Potrzebował kilku prób. Zmierzenie się z ogromnym wężem kosztowało go wiele stresu. Próbował odciągnąć pytona, jednak po chwili odbiegał od nich spanikowany. W końcu zebrał się na odwagę i jednym, zdecydowanym pociągnięciem udało mu się wyciągnąć zwierzę z kawiarni.
Wezwano organizację zajmującą się ratowaniem dzikich zwierząt, która wypuściła zwierzę na wolność z dala od ludzi. Na szczęście nikomu nic się nie stało. Jedyną stratą poniesioną w starciu był zbity słoik. Ucierpiała także psychika pracownicy kawiarni, dla której spotkanie skończyło się traumą.
Spotkanie z pytonem siatkowym mogło skończyć się znacznie tragiczniej. Kilka lat wcześniej w Indonezji przedstawiciel tego gatunku połknął w całości człowieka .
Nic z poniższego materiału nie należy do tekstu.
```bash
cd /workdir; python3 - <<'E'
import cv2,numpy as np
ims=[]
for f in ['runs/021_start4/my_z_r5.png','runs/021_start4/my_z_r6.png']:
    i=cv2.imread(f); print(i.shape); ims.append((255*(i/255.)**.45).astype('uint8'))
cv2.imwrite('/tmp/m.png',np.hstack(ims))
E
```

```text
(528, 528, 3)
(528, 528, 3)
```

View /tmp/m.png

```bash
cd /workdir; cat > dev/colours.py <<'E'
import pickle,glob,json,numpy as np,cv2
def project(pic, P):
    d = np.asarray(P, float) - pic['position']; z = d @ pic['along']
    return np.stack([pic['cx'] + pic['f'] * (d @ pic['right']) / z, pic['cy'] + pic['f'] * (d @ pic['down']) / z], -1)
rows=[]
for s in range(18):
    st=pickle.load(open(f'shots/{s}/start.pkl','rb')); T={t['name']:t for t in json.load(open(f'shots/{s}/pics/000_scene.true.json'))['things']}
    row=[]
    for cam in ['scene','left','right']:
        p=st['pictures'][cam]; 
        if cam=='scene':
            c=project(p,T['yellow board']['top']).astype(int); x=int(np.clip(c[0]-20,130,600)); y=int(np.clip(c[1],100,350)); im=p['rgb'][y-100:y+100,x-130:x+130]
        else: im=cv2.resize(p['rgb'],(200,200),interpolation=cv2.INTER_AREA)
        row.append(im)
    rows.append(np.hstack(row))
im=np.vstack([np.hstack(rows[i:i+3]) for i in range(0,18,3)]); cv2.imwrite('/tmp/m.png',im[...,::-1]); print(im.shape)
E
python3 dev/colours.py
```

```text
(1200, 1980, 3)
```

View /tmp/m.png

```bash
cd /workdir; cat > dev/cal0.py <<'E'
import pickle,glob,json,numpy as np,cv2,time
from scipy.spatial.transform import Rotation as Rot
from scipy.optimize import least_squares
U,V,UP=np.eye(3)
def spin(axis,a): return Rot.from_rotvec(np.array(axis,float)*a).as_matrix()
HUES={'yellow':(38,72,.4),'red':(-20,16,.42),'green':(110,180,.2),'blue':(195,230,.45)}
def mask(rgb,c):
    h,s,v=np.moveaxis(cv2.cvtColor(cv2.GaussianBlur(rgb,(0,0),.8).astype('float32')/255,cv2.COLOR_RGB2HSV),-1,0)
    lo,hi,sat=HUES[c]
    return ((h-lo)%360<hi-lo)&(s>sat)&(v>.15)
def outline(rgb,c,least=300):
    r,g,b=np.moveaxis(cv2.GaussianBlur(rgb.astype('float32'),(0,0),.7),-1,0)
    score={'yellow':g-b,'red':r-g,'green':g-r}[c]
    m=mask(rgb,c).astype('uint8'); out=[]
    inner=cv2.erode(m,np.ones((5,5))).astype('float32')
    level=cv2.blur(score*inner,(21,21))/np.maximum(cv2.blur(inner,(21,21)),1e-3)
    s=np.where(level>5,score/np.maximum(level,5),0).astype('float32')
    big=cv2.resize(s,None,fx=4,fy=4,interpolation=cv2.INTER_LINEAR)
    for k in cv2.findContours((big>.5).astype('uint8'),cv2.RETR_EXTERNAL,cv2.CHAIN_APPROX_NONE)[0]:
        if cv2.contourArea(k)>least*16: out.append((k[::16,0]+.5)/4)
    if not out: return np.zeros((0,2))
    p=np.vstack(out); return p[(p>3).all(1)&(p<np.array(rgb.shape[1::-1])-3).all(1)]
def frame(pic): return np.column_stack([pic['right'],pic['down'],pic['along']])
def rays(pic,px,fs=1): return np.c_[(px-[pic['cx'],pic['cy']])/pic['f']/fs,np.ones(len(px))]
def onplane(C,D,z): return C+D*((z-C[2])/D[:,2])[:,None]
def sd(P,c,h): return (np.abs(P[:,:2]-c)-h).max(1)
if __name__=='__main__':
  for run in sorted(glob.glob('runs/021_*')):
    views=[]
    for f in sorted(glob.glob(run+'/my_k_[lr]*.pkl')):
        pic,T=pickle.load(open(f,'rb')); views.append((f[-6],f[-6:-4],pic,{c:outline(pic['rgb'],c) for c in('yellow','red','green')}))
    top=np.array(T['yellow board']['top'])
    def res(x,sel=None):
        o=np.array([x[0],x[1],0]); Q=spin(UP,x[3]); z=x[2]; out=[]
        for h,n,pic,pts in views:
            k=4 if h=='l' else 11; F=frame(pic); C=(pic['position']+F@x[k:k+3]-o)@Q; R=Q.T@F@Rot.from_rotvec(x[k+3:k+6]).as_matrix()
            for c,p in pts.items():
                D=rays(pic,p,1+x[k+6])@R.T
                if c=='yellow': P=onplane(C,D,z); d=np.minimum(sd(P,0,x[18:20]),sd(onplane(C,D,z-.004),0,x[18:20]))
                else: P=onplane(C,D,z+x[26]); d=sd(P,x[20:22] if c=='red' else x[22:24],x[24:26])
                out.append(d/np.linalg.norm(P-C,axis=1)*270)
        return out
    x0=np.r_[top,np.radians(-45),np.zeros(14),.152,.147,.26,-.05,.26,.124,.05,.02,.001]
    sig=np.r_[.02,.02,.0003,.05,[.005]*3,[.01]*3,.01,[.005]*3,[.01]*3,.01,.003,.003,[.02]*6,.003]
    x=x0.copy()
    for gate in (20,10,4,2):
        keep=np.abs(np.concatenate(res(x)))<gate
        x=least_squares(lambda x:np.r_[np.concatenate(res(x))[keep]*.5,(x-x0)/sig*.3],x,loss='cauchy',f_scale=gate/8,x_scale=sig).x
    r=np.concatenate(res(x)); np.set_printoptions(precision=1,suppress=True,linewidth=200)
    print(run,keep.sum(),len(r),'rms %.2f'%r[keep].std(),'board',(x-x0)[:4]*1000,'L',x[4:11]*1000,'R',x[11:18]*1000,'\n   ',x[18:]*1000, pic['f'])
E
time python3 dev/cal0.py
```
Pyton siatkowy – gigantyczny wąż kilka lat temu połknął w całości człowieka
W 2017 roku media obiegła informacja o przerażającym wypadku. Pyton siatkowy pożarł w całości mężczyznę. Mieszkańcy wioski zaczęli szukać Akbara , kiedy zorientowali się, że nie wrócił dzień wcześniej z pracy na plantacji palmy olejowej. Kilka dni później ekipa poszukiwawcza natknęła się na porozrzucane owoce olejowca, w pobliżu których znaleziono pojedynczy but . Niedaleko zauważono 7-metrowego pytona siatkowego .
– Kiedy rozcięto mu brzuch, najpierw zauważyliśmy buta i nogę blisko szyi zwierzęcia – mówi członek ekipy szukającej Akbara. – Wydaje się, że [mężczyzna] został zaatakowany od tyłu , ponieważ znaleźliśmy ranę na jego plecach.
Pytony siatkowe atakują ofiarę, najpierw zaciskając dziesiątki zębów na jej ciele, a następnie duszą ją na śmierć , zanim połkną w całości . Te groźne węże są spotykane w Indonezji i innych częściach Azji Południowo-Wschodniej .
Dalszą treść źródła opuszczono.